Hierbei ist zu unterscheiden:

a)

lagen im Zeitpunkt des Todes des Unterhaltspflichtigen die Scheidungsvoraussetzungen vor, nämlich

  • die materielle Voraussetzung des Scheiterns der Ehe (in der Regel einjähriges Getrenntleben, § 1565 Abs. 1 S. 1 BGB) und
  • die formelle Voraussetzung der Scheidungsantragstellung (durch den Unterhaltspflichtigen) bzw. Zustimmung des Unterhaltsberechtigten zum Antrag des Unterhaltspflichtigen auf Scheidung

geht analog § 1586 b BGB der Unterhaltsanspruch auf den/die Erben über bzw. richtet sich gegen den Nachlass.

b)

lagen die Voraussetzungen a) und somit des § 1933 BGB noch nicht vor, (also weder einjähriges Getrenntleben noch Scheidungsantrag bzw. Zustimmung zum Scheidungsantrag), erlischt der Unterhaltsanspruch (siehe oben Ziff. 1). Dem überlebenden Ehegatten verbleiben die Rechte wie oben in Ziff. 1.

Unterhaltsansprüche der Kinder/Kindeskinder gegen einen Elternteil erlöschen mit dem Tod dieses Elternteils. Sie haben Erb-oder (im Falle der Enterbung ) Pflichtteilsansprüche. Damit ist ihre Teilhabe am Erblaservermögen gewährleistet.

Bereits aufgelaufene Unterhaltsrückstände und fällige Monatsbeträge werden Nachlassverbindlichkeiten.

5.

Die Mutter eines nicht ehelichen Kindes hat zu Lebzeiten des Kindesvaters Unterhaltsansprüche gegen diesen, § 1615 l BGB. Im Falle seines Todes erbt sie nicht. Unterhaltsansprüche gegen den nichtehelichen Vater richten sich aber nach dessen Tod gegen dessen Nachlass und somit gegen dessen Erben.
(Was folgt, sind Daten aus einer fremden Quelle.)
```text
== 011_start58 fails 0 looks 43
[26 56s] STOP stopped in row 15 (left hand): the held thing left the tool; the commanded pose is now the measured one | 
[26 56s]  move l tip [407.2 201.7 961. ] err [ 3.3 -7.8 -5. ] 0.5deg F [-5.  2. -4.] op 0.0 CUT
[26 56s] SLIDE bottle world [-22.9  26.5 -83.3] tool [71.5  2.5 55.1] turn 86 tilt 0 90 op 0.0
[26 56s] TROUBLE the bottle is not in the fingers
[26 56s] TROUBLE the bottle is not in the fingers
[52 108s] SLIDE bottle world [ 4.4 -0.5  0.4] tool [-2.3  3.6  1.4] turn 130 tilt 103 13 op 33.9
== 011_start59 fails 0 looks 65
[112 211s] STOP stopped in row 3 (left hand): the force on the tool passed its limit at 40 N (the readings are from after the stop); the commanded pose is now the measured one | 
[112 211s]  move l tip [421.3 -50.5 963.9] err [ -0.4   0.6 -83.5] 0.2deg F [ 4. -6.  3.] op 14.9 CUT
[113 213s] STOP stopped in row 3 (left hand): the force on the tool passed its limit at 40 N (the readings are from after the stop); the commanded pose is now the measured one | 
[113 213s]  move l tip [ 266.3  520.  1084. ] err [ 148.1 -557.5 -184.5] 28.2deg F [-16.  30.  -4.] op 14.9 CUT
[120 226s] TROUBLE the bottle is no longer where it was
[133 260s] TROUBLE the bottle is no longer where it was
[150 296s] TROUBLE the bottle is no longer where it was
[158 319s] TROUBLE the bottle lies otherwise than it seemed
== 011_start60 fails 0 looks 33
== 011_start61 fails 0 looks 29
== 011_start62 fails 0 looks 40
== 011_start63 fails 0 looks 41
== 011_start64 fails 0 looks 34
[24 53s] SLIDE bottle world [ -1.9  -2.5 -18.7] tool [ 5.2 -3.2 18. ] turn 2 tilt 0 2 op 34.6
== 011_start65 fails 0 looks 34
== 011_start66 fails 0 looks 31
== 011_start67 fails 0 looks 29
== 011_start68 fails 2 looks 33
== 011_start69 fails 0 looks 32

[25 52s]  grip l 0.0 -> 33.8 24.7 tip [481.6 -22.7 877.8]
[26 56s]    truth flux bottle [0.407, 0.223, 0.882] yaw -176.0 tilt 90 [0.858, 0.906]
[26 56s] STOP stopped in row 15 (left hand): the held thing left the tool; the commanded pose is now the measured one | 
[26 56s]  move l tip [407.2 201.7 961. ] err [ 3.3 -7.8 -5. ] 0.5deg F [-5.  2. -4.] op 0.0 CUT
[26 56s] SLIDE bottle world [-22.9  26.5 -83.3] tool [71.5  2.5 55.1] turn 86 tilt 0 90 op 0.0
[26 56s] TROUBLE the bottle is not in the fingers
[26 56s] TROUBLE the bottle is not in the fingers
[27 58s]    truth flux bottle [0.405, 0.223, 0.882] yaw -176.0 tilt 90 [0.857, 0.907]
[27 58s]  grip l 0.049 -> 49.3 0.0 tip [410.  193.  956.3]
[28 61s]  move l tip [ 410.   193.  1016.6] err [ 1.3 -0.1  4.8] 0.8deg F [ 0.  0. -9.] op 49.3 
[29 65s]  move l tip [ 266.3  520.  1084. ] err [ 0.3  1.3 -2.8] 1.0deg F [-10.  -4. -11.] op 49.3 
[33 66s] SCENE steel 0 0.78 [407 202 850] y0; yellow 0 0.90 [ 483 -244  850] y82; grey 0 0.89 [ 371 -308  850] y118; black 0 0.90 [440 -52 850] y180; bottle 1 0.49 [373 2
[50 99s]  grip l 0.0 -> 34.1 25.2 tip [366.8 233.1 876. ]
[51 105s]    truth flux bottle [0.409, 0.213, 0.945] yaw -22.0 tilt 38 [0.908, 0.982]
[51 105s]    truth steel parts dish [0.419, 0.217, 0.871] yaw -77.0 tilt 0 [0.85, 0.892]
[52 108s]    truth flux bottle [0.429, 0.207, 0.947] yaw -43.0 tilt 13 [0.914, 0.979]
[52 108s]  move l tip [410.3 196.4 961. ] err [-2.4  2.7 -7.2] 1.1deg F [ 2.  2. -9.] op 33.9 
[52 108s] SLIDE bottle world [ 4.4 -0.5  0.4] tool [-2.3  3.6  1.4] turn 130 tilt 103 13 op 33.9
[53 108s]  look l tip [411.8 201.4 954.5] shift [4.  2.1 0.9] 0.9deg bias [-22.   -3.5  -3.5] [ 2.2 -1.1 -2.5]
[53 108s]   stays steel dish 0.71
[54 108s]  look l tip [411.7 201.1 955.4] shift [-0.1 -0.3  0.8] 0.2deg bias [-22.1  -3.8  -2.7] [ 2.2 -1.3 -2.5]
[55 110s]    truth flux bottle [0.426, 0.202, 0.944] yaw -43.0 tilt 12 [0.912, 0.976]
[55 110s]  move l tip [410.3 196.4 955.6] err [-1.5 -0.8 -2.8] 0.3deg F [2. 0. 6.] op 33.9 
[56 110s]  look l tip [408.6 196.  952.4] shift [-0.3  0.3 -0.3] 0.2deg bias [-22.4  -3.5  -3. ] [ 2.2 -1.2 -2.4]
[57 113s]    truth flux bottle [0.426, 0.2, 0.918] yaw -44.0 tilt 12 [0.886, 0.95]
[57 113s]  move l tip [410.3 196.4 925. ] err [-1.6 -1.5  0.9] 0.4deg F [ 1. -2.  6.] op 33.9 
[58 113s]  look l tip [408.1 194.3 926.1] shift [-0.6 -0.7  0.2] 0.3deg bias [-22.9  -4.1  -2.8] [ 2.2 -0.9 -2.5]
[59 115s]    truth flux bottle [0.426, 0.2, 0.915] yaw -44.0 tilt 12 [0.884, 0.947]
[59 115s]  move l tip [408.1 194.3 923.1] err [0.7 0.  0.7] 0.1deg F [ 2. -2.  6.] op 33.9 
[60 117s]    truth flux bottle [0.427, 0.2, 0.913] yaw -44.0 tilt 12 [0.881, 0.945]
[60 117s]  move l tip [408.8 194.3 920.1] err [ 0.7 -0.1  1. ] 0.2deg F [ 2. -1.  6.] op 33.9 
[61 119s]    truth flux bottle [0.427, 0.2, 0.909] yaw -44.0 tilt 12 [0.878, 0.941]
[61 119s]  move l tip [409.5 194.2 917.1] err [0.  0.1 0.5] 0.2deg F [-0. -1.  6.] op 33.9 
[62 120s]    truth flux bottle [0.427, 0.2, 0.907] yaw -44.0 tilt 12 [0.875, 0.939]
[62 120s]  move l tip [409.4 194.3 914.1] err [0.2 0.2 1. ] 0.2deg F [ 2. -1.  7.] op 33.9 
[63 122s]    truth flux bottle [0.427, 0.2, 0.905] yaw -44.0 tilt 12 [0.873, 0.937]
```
Da sie nicht erbt, ist ihr Anspruch gegen den Nachlass nicht auf den fiktiven Nachlass beschränkt. Einen solchen hat sie nicht, da sie von vorneherein nicht erbberechtigt ist.

Unter Umständen kann deshalb der Unterhaltsanspruch der nichtehelichen Mutter gegen die Erben des verstorbenen nichtehelichen Vaters den gesamten Nachlass aufzehren.